- Film poster
- Directed by: John Ainsworth (credited as Jean Christophe)
- Written by: John Ainsworth Richard Aubrey
- Produced by: Clive Sharp
- Starring: Dale Robertson Luciana Paluzzi Guy Deghy
- Cinematography: Branko Ivatovic
- Music by: Various
- Production companies: Avala Film United Screen Arts
- Release date: 1966;
- Running time: 80 minutes 74 minutes (DVD)
- Countries: United Kingdom Italy Yugoslavia United States
- Language: English

= The One Eyed Soldiers =

1966 film by Jean Christophe

The One Eyed Soldiers is a 1966 United Kingdom/Yugoslavian/Italian/United States international co-production crime film shot in Yugoslavia that was directed and co-written by John Ainsworth under the name of Jean Christophe. The film, shot in Ultrascope starred and was co-produced by Dale Robertson for his United Screen Arts company that released the film in the USA as a double feature with Secret Agent Super Dragon.

==Plot==
A United Nations diplomat is murdered by being thrown off a building in a European nation. His dying words are "the one eyed soldiers." The murder and cryptic message lead to the police, to the diplomat's daughter and American reporter.
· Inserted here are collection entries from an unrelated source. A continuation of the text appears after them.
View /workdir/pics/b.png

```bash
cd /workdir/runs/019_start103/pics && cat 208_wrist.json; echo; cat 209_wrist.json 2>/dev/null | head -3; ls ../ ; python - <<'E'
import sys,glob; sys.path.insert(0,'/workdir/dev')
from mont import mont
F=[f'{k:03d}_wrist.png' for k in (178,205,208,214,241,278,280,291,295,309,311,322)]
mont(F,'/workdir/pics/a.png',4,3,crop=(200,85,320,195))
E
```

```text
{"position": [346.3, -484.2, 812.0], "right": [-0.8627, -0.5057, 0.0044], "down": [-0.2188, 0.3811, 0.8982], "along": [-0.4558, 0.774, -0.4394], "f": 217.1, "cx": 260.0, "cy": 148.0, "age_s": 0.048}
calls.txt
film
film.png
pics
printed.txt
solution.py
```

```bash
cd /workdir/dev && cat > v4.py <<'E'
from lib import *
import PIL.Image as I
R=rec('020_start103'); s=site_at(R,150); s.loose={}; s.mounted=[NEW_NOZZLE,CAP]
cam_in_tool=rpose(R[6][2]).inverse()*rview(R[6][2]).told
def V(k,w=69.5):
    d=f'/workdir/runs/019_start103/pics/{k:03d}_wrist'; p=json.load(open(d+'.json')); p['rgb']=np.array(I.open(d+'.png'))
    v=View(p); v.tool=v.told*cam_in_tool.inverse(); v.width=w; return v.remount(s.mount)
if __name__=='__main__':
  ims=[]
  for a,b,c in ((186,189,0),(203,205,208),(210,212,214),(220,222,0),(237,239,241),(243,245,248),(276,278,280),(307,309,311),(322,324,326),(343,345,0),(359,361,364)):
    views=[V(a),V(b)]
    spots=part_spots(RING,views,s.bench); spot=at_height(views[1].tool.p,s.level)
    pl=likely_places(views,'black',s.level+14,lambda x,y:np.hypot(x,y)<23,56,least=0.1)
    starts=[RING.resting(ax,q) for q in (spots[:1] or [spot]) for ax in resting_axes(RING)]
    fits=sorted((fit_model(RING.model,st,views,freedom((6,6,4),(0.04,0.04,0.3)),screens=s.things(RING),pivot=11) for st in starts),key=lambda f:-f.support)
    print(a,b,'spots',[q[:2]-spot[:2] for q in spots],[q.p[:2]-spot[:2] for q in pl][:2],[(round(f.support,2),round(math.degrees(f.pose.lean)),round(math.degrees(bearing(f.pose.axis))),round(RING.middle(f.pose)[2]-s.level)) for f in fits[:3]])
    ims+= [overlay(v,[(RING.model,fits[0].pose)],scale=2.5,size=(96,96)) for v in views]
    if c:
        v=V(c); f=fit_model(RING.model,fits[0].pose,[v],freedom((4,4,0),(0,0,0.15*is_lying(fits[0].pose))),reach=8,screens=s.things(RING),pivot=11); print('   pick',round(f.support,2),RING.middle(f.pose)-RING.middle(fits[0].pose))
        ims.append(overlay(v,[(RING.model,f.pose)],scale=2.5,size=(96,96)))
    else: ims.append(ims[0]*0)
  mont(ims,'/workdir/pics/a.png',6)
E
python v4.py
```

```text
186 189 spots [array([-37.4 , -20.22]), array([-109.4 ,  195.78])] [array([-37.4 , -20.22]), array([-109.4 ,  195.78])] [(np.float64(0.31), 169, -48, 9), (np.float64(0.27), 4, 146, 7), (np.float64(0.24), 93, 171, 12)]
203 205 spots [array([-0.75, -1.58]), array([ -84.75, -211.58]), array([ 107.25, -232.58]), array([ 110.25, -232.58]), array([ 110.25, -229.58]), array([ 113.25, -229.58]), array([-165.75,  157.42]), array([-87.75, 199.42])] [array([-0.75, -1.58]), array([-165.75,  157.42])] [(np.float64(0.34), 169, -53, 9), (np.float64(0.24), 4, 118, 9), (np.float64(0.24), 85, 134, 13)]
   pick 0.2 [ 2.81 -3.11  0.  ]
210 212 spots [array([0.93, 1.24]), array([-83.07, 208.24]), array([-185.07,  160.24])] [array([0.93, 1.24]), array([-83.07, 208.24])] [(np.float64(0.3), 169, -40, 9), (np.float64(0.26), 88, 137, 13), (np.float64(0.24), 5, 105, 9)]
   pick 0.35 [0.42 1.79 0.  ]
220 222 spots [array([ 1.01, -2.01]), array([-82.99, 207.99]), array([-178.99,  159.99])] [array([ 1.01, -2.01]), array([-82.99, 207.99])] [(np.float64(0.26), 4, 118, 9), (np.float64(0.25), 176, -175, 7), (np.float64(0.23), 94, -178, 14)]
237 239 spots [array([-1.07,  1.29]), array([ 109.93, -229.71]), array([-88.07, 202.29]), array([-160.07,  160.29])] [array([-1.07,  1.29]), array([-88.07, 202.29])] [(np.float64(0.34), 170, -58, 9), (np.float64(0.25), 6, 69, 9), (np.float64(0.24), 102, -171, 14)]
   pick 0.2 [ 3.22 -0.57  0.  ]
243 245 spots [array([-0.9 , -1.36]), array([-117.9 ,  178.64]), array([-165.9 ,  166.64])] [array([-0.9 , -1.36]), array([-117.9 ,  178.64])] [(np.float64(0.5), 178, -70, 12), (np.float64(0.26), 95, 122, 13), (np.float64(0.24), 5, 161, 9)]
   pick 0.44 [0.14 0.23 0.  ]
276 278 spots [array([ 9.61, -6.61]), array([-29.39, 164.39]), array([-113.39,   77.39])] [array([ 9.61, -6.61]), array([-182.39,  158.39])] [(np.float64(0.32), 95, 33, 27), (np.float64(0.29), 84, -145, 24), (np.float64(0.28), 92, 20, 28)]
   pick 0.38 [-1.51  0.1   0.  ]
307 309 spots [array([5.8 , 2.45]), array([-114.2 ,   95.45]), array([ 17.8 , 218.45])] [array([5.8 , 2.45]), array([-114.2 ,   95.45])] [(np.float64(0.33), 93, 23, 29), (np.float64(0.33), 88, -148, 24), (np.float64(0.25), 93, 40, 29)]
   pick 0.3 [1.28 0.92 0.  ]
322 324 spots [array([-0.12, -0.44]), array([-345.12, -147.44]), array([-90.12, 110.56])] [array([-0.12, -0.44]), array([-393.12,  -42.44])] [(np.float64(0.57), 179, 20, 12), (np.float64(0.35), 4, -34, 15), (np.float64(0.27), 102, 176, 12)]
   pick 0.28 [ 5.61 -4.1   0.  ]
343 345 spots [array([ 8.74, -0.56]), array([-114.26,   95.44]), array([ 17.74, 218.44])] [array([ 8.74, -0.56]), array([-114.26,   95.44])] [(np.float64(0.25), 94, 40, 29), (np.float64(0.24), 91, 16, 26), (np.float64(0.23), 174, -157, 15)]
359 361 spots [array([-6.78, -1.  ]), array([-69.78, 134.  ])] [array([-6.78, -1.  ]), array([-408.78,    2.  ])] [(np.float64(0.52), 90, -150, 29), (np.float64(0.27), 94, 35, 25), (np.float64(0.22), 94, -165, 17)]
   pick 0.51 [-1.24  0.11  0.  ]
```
A criminal syndicate led by a sadistic dwarf and a Sydney Greenstreet type smuggler and his mute assistant battle each other.

== Cast ==
- Dale Robertson as Richard Owen
- Luciana Paluzzi as Gava Berens
- Guy Deghy as Harold Schmidt / Zavo
- Andrew Faulds as Colonel Ferrer
- Mile Avramovic as Antonio Caporelli
 *Mirko Boman as The Mute
- Bozidar Drnic as Dr. Charles Berens
- Dragan Nikolić as Officer
- Dusan Tadic as Bandit
- Milan Bosiljcic as Waiter

==Production==
In 1965 actor Dale Robertson formed his own production company United Screen Arts (USA). On 27 August of that year it was announced that USA announced a three way production deal between their company Yugoslavia's Avala Film and Switzerland to film The One Eyed Soldiers with Robertson and originally Rosanna Schiaffino. The film was budgeted at US$1,700,000

==Soundtrack==
The film featured music from several different European films including Before It's Too Late from Agent 077: From the Orient with Fury.